Di masa awal, gerakan KB yang difokuskan pada upaya memperkecil
ukuran keluarga secara resmi telah selesai pada 1989, yaitu ketika Presiden
HM Soeharto memperoleh penghargaan UN
Population Award dari PBB sebagai negara dengan program terbaik
sedunia. Gerakan memperkecil ukuran anggota keluarga itu berubah menjadi
gerakan pembangunan keluarga sejahtera yang kemudian didukung dengan UU No
10 Tahun 1992 tentang Perkembangan Kependudukan dan Pembangunan Keluarga
Sejahtera, dan bahkan menjadi acuan dunia sejak Konferensi Kependudukan
Dunia 1994 di Kairo, Mesir.
Dengan tetap gigih memperkecil ukuran keluarga Indonesia sejak awal
1990, beberapa bulan setelah penghargaan PBB diterima, gerakan Pembangunan
Keluarga secara tidak resmi dimulai. Komunitas yang KB-nya berhasil diberi
penghargaan berupa hadiah komunitas (community
incentive) untuk membantu keluarga yang sudah ber-KB membangun keluarga
sejahtera.
Para peserta KB diajak membangun ekonomi mikro dalam kelompok mereka,
diberi kelapa hibrida agar anak mereka yang tumbuh dewasa bisa panen dan
berpendapatan cukup untuk biaya sekolah atau hidup sejahtera. Insentif
komunitas diberikan kepada kelompok keluarga untuk membuka usaha ekonomi
produktif agar keluarga miskin membuka usaha ekonomi dalam kelompok mereka.

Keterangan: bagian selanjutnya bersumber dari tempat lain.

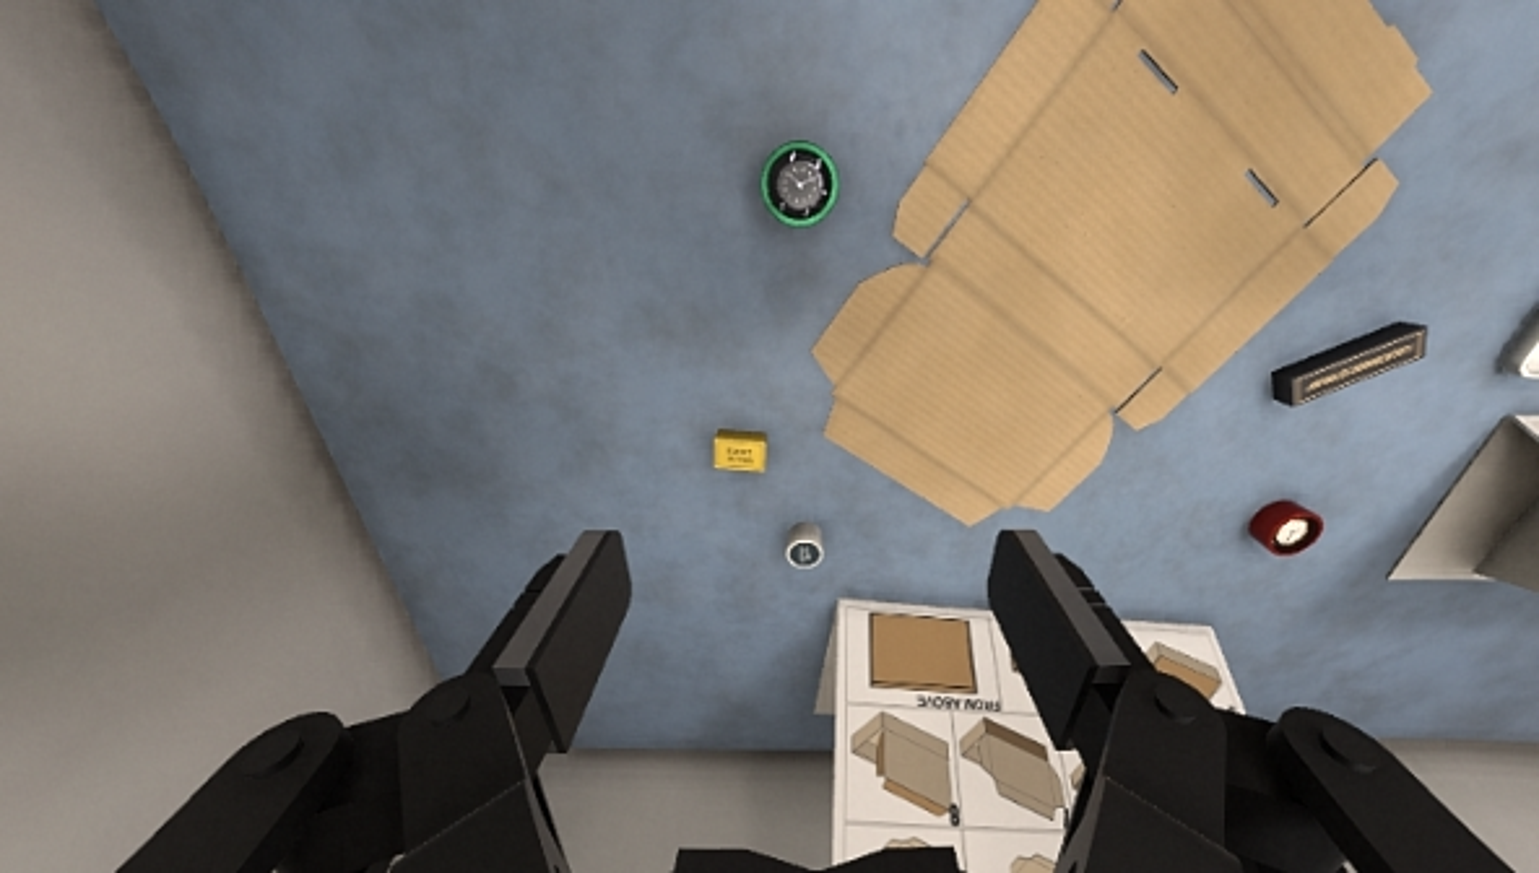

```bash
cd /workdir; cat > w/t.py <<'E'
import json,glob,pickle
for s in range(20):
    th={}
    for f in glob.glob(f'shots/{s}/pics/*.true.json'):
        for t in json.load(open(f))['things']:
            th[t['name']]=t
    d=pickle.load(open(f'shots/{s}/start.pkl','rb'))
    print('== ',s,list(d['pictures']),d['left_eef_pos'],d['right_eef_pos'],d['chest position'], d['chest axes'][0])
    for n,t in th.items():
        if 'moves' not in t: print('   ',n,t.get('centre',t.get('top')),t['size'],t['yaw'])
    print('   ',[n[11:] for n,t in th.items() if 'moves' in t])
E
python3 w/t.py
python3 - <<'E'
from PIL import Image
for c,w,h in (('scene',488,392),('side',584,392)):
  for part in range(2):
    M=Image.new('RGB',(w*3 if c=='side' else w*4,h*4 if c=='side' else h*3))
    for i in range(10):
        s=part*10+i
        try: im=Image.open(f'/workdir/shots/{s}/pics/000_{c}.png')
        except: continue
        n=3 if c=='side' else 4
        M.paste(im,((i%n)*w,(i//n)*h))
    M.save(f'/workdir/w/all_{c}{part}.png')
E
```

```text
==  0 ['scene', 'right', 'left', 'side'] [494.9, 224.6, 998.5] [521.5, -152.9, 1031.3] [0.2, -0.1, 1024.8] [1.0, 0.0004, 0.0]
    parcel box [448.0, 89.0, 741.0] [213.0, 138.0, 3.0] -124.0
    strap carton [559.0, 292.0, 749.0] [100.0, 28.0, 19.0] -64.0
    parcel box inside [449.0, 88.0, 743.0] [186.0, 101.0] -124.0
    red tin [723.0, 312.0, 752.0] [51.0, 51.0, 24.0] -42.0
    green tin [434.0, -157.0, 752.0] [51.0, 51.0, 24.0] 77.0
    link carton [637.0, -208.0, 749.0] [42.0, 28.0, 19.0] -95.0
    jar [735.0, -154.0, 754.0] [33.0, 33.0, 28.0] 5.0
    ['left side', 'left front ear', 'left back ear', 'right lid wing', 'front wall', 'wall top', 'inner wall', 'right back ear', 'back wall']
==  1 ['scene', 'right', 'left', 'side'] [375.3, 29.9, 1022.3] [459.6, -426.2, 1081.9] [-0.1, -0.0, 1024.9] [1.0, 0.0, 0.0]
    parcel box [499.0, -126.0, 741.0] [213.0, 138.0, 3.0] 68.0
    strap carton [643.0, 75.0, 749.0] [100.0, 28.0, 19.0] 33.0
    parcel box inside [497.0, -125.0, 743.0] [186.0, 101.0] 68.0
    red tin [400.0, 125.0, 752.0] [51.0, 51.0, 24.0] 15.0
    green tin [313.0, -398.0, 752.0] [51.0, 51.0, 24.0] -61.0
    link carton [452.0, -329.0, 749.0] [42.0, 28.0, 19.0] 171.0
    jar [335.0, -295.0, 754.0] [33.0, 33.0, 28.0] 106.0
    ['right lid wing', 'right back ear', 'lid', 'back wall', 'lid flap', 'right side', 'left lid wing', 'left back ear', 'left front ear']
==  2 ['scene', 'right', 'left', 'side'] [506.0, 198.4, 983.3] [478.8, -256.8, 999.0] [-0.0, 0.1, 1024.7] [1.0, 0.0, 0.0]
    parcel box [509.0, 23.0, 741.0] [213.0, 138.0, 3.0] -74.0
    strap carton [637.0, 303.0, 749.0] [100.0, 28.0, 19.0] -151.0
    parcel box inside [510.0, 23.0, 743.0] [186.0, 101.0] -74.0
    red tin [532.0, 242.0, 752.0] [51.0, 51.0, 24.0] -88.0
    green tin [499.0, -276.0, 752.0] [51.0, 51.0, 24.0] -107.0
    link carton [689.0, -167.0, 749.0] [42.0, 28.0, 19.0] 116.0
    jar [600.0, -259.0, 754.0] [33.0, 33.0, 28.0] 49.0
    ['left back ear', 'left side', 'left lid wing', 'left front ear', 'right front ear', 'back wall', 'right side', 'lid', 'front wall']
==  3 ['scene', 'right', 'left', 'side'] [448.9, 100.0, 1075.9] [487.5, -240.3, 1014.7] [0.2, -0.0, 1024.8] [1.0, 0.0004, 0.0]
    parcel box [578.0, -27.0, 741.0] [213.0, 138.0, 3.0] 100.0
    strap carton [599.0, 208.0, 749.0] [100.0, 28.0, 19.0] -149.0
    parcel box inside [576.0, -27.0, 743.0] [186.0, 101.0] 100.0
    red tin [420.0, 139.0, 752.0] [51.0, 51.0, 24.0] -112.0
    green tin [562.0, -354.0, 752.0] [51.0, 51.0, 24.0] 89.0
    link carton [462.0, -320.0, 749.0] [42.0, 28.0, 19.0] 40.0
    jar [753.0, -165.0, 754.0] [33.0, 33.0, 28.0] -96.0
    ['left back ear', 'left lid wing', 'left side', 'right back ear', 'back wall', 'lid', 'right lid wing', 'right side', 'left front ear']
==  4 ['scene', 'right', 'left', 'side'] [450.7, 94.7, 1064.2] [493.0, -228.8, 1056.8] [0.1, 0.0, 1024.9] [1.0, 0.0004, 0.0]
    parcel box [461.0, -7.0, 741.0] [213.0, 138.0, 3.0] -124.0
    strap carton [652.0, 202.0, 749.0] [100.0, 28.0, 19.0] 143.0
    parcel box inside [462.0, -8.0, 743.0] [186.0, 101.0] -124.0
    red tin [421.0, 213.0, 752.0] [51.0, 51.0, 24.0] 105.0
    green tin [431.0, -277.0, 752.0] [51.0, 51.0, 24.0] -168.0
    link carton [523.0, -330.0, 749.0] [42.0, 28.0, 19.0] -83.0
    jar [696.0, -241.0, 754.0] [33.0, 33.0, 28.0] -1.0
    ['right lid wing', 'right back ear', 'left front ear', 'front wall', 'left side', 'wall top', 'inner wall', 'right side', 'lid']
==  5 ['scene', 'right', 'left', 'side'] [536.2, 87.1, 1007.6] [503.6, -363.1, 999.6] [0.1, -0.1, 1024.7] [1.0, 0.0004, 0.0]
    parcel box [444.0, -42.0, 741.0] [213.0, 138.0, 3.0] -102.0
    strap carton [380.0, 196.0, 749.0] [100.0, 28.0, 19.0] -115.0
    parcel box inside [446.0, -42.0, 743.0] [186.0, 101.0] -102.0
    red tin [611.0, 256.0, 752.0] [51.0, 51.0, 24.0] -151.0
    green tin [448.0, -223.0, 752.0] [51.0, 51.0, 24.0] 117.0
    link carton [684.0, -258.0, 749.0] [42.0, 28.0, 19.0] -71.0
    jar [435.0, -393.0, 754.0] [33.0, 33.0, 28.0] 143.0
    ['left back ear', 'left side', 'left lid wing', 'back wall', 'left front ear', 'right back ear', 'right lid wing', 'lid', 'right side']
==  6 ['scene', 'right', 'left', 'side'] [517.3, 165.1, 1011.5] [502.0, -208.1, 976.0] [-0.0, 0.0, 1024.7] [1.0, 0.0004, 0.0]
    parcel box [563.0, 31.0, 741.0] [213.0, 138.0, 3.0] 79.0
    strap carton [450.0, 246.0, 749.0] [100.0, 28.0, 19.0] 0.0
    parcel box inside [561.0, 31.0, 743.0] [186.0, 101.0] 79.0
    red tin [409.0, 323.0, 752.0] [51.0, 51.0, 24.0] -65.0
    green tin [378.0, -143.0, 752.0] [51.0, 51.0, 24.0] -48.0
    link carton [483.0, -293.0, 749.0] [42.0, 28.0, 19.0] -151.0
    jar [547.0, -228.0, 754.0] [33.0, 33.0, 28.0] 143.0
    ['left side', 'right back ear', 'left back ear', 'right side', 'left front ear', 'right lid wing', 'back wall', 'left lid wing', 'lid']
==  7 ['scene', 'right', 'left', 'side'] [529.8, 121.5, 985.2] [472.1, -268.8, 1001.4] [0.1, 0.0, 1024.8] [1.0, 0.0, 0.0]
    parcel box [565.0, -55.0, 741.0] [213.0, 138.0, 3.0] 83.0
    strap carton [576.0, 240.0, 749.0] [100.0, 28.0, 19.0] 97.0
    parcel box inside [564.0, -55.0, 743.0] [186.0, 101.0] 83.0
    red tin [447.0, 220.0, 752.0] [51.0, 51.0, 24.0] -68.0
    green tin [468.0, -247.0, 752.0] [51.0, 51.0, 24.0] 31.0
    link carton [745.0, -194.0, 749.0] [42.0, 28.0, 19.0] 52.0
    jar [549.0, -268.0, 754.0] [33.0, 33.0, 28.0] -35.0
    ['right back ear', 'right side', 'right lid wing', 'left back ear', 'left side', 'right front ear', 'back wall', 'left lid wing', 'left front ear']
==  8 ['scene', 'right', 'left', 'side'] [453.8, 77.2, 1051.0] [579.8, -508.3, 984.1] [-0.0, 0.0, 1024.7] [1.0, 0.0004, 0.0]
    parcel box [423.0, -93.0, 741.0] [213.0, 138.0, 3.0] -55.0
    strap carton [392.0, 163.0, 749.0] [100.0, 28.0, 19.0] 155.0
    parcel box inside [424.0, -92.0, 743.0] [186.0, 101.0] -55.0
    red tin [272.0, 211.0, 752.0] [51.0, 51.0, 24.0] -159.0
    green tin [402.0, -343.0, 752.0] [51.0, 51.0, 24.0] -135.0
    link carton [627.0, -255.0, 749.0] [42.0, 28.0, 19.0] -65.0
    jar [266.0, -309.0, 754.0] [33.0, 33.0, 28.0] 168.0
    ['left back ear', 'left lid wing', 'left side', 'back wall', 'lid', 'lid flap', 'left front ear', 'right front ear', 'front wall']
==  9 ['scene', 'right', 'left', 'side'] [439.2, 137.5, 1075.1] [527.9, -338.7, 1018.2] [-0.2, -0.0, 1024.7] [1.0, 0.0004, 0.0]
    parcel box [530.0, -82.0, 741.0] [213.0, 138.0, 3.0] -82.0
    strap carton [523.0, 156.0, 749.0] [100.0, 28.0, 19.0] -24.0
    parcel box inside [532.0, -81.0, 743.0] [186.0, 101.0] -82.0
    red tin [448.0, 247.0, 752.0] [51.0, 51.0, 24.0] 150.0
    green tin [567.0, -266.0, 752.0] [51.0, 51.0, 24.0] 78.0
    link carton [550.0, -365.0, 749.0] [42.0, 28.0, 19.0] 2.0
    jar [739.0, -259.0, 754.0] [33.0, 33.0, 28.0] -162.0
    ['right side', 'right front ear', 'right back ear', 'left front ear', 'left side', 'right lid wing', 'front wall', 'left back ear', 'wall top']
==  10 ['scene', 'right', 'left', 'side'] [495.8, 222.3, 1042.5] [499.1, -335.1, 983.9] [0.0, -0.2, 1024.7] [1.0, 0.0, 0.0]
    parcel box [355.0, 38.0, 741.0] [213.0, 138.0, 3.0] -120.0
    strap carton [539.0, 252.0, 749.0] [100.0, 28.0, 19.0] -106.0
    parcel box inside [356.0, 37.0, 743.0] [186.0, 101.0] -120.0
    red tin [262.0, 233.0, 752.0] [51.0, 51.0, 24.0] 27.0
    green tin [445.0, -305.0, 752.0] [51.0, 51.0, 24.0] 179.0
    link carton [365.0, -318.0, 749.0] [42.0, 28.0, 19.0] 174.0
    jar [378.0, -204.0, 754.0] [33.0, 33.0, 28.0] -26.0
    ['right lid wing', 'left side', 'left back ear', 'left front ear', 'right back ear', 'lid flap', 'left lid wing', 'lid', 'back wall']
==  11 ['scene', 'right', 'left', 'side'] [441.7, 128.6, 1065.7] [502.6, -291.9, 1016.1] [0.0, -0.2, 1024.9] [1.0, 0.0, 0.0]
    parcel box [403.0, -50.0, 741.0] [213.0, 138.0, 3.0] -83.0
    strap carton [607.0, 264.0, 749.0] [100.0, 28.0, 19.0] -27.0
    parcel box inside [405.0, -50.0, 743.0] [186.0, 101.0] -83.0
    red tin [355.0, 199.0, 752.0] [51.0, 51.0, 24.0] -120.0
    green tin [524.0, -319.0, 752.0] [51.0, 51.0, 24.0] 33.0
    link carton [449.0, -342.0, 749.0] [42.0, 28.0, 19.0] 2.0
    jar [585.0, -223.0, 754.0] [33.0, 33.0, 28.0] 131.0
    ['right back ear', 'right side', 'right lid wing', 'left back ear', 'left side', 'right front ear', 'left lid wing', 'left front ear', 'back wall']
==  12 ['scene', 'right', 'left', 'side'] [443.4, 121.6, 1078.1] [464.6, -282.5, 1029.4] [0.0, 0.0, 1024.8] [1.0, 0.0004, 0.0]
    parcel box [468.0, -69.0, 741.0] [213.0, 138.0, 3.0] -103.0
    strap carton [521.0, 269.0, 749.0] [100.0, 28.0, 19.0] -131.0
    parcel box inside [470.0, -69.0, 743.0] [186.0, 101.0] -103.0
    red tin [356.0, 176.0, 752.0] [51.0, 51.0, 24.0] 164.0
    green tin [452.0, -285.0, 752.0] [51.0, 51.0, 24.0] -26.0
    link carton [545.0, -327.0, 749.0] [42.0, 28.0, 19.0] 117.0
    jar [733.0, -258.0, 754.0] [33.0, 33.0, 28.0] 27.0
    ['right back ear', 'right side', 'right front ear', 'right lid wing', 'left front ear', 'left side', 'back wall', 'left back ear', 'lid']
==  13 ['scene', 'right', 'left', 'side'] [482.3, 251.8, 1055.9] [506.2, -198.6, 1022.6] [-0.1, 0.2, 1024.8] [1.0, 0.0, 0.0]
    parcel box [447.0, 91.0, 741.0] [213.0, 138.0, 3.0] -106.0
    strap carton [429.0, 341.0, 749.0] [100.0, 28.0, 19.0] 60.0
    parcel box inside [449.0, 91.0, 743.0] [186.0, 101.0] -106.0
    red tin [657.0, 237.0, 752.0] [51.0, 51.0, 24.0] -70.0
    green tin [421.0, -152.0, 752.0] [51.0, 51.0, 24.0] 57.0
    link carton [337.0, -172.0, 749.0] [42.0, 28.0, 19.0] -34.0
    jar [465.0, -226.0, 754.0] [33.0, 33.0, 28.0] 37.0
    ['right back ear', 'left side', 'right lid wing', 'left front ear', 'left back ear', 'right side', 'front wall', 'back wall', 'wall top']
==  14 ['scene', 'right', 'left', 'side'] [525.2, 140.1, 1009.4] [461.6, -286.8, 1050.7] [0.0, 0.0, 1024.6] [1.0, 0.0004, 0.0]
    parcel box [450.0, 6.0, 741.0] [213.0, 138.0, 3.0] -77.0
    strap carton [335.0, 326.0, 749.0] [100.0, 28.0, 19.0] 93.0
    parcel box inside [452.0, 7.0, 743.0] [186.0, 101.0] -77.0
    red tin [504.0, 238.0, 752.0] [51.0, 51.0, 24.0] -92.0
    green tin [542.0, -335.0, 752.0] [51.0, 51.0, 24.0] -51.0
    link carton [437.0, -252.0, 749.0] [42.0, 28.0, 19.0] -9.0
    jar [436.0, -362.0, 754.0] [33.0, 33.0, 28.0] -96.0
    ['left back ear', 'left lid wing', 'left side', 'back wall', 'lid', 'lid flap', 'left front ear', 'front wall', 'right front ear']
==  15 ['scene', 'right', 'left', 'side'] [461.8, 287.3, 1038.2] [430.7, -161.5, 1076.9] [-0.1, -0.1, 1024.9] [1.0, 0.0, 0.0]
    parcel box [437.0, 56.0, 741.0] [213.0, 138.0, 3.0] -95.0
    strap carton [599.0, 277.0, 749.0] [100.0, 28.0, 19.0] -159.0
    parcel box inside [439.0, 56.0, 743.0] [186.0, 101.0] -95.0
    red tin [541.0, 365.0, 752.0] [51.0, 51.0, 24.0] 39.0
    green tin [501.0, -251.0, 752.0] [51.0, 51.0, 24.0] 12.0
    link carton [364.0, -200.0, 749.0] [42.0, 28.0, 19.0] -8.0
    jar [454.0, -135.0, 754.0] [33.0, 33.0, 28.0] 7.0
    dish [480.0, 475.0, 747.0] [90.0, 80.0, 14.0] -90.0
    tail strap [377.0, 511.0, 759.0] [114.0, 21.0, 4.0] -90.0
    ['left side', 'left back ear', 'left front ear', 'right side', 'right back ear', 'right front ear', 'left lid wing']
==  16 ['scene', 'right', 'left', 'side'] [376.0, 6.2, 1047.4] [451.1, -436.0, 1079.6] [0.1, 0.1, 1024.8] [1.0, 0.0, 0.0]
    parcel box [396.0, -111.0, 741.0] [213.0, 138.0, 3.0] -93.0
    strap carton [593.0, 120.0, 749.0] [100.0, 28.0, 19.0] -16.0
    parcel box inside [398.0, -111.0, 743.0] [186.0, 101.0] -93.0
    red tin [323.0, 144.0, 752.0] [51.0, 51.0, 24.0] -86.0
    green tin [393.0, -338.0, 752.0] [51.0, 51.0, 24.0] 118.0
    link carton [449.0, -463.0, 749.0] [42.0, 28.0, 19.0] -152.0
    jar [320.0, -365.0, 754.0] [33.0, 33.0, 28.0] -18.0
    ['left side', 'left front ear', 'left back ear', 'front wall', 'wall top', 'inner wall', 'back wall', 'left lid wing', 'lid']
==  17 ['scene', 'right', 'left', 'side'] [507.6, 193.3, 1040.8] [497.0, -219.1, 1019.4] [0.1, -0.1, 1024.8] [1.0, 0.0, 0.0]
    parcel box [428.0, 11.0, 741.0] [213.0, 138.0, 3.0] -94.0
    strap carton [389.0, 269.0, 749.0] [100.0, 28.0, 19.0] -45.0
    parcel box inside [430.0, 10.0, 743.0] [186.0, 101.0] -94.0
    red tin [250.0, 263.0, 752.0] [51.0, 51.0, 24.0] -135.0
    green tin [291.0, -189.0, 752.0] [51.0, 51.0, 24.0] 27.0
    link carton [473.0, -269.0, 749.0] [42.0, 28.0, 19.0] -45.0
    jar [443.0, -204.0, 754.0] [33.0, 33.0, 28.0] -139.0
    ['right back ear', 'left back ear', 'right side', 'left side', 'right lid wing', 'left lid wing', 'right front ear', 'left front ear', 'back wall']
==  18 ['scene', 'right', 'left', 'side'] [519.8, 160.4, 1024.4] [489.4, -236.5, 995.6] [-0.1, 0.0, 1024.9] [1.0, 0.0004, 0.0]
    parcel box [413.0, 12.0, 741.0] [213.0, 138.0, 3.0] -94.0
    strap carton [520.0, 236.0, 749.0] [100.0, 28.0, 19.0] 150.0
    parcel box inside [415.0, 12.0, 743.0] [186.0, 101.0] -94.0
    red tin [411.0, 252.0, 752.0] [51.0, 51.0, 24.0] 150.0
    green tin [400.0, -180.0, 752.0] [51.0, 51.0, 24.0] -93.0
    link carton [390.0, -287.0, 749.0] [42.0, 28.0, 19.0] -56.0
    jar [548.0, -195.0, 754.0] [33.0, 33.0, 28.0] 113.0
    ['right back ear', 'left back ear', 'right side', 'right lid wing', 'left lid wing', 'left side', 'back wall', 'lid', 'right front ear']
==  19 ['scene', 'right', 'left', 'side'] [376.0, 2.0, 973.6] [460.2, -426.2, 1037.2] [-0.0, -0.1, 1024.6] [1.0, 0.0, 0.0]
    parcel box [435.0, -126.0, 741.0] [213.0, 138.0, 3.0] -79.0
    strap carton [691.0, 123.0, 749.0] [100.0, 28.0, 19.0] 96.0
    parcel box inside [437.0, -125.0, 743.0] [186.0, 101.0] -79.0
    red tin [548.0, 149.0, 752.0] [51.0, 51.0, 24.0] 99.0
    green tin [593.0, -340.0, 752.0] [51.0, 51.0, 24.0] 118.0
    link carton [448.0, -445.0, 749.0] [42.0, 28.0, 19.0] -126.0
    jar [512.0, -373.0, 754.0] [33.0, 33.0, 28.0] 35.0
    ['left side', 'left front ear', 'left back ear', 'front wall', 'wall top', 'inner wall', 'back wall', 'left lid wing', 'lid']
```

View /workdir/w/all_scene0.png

Pada 1993, setelah Hari Keluarga Nasional dideklarasikan, keluarga
Indonesia diajak bersatu menjadi bagian dari keluarga nasional yang hidup
rukun dalam Negara Kesatuan RI. Kehidupan keluarga nasional memperkuat
delapan fungsi keluarga yang Berketuhanan Yang Maha Esa, mendukung budaya
bangsa, cinta kasih sesamanya, me lindungi keluarganya, berKB dan menganut
budaya hidup sehat, memperkuat pendidikan, wirausaha, serta mengembangkan
lingkungan yang damai untuk keluarga yang hidup bahagia dan sejahtera.
Disepelekan
Pemberdayaan keluarga itu dilakukan secara cermat dengan mengajak
setiap keluarga berkembang secara mandiri. Dari sebelumnya keluarga
prasejahtera menjadi keluarga sejahtera I, keluarga sejahtera II, keluarga
sejahtera III, dan akhirnya keluarga sejahtera III plus yang tidak saja
sejahtera, tetapi peduli terhadap sesamanya, utamanya kepada keluarga
prasejahtera. Gerakan pembangunan keluarga itu dilakukan dengan tetap gigih
memperjuangkan upaya memperkecil jumlah tanggung an dalam setiap keluarga.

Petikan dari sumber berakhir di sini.